Wednesday, March 25, 2009

UK Aims to Create “Unlimited” Supply of Synthetic Blood from Stem Cells


A high-powered consortium in the United Kingdom has declared a push to create synthetic blood from embryonic stem cells over the next decade. “In principle, we could provide an unlimited supply of blood in this way” [BBC News], says researcher Marc Turner. Synthetic blood would be guaranteed to be free of viruses like HIV, and could also prevent shortages at blood banks, emergency rooms, and battlefield operations.

While the American biotech company Advanced Cell Technology (ACT) announced last August that they had developed a technique of creating blood from embryonic stem cells, the new UK effort has more significant institutional backing. The multimillion-pound deal involving NHS [National Health Service] Blood and Transplant, the Scottish National Blood Transfusion Service and the Wellcome Trust, the world’s biggest medical research charity, means Britain will take centre stage in the global race to develop blood made from embryonic stem cells [The Independent].

Researchers will test human embryos left over from in vitro fertilization treatment to find those destined to develop into the universal “O-negative” blood donor group. O-negative blood can be transfused into anyone without fear of tissue rejection and is the only safe option when a patient’s blood group is unknown or not immediately available. This precious blood is in limited supply because only 7% of the population belongs to this blood group [BBC News]. However, embryonic stem cells can multiply indefinitely in the lab, so one O-negative embryo could theoretically supply blood for an entire nation.

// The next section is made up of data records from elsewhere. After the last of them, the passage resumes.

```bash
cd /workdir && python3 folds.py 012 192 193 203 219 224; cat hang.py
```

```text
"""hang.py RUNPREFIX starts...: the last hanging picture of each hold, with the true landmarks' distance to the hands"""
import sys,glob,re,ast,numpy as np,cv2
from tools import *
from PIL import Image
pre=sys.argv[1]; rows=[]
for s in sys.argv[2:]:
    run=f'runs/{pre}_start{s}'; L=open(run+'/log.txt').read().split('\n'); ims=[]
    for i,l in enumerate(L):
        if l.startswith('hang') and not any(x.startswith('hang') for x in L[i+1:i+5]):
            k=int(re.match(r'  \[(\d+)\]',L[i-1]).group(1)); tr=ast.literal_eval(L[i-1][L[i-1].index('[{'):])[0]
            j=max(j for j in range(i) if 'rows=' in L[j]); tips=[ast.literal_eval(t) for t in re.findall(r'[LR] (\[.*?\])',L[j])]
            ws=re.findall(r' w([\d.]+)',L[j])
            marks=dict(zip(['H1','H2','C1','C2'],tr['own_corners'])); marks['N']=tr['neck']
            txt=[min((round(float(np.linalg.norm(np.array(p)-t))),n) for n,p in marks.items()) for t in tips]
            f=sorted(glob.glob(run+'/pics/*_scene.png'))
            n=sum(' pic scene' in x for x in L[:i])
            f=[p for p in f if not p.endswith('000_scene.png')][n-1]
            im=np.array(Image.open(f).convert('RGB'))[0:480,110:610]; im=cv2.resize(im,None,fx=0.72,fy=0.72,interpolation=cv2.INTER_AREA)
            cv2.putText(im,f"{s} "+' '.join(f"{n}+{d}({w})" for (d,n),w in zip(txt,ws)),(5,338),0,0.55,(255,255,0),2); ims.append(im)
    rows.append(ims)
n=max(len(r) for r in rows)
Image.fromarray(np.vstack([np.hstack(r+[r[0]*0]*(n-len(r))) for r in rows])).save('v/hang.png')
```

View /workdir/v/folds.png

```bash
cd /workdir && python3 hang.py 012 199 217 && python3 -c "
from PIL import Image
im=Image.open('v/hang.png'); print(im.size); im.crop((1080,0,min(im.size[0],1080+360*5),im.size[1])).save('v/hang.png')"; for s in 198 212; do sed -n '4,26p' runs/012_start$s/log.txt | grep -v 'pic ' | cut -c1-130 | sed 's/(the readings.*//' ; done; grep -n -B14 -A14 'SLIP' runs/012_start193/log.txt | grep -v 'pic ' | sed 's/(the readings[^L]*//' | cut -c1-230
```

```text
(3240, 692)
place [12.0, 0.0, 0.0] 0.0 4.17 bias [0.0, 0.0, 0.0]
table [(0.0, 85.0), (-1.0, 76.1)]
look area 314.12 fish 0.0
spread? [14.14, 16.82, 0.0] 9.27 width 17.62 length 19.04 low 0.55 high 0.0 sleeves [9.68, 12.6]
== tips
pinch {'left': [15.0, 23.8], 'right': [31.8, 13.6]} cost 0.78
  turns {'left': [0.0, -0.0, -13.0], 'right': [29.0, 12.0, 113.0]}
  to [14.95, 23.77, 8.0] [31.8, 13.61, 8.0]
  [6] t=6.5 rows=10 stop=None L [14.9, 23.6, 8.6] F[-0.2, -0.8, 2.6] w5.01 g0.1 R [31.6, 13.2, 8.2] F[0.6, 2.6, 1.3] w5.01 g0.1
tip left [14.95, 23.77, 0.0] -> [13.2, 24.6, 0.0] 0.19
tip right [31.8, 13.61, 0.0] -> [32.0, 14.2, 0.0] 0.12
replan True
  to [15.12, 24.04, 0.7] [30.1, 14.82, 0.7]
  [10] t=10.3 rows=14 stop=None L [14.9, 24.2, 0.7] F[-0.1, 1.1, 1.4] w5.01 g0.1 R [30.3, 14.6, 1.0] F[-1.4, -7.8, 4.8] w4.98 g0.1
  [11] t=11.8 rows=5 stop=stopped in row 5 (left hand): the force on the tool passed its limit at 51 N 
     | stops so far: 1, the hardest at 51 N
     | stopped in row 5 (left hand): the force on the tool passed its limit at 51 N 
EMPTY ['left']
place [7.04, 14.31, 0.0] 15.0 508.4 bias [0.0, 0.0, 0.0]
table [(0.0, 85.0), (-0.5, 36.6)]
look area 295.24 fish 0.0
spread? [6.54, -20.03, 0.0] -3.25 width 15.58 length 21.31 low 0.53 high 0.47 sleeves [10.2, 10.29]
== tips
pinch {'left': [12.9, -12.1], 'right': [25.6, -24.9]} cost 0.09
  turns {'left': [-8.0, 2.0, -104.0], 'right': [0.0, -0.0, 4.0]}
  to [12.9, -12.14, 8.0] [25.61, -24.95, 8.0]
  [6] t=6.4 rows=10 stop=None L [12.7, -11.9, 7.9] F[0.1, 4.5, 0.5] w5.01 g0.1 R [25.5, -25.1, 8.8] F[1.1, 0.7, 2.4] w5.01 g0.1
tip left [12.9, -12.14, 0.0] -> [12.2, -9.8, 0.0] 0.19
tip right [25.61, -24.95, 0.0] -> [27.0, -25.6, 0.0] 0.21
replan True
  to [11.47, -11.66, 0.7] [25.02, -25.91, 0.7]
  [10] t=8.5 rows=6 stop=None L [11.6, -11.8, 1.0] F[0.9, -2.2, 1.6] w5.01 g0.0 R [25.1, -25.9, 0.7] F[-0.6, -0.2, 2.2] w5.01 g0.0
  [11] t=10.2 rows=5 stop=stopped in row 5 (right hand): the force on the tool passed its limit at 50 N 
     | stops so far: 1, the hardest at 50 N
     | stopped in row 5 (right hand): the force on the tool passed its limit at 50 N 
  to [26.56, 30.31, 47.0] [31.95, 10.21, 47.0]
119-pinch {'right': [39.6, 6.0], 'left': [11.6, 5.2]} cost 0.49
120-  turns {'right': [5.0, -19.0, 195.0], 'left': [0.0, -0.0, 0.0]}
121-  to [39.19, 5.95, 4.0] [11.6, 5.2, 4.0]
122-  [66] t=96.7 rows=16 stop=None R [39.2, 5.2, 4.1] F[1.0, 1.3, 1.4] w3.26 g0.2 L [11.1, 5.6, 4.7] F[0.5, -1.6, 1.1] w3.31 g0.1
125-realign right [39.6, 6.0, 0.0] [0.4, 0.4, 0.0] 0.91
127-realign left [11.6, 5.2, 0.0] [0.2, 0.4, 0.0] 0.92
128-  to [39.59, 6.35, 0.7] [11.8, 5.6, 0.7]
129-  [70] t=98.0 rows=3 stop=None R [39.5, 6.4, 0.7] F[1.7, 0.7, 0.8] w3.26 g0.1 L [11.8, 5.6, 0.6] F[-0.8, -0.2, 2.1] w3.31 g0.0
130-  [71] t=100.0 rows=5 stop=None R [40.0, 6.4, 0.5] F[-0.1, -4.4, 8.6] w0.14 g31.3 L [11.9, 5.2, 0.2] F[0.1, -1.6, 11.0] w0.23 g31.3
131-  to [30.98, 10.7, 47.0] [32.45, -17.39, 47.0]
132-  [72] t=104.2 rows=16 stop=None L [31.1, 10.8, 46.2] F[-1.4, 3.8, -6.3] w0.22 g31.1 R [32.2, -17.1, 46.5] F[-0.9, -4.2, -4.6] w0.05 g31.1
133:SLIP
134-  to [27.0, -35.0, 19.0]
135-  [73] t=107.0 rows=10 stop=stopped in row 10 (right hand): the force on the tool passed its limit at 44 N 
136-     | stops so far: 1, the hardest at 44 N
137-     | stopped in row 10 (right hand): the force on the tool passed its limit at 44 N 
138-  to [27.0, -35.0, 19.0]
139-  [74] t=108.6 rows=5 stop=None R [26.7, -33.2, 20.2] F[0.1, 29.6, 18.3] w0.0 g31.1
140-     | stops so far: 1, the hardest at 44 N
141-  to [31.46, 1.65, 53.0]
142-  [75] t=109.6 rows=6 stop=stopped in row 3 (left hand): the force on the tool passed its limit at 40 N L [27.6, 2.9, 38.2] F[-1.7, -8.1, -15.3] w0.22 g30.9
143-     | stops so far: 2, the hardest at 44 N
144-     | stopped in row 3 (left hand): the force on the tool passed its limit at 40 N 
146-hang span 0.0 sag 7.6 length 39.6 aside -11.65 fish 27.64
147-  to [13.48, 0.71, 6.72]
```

Researchers say that red blood cells have good potential as a synthetic product because they have no nucleus, an adaptation that enables the haemoglobin protein at the centre of the cells to carry oxygen. This means that these synthetic red blood cells cannot develop into cancerous cells because they contain no DNA from a nucleus [The Independent]. The team hopes to have “proof of principle” in the next three years, and a marketable product in five to ten years.
But once they’ve mastered the technique of transforming stem cells into blood cells, a bigger hurdle may be scaling up the procedure to produce industrial amounts of blood. The ACT scientists demonstrated that it is possible to make up to 100 billion red blood cells, an unprecedented number, but a litre of donated blood contains about 5 trillion cells – more than 5,000 times the number of synthetic cells made by ACT [The Independent].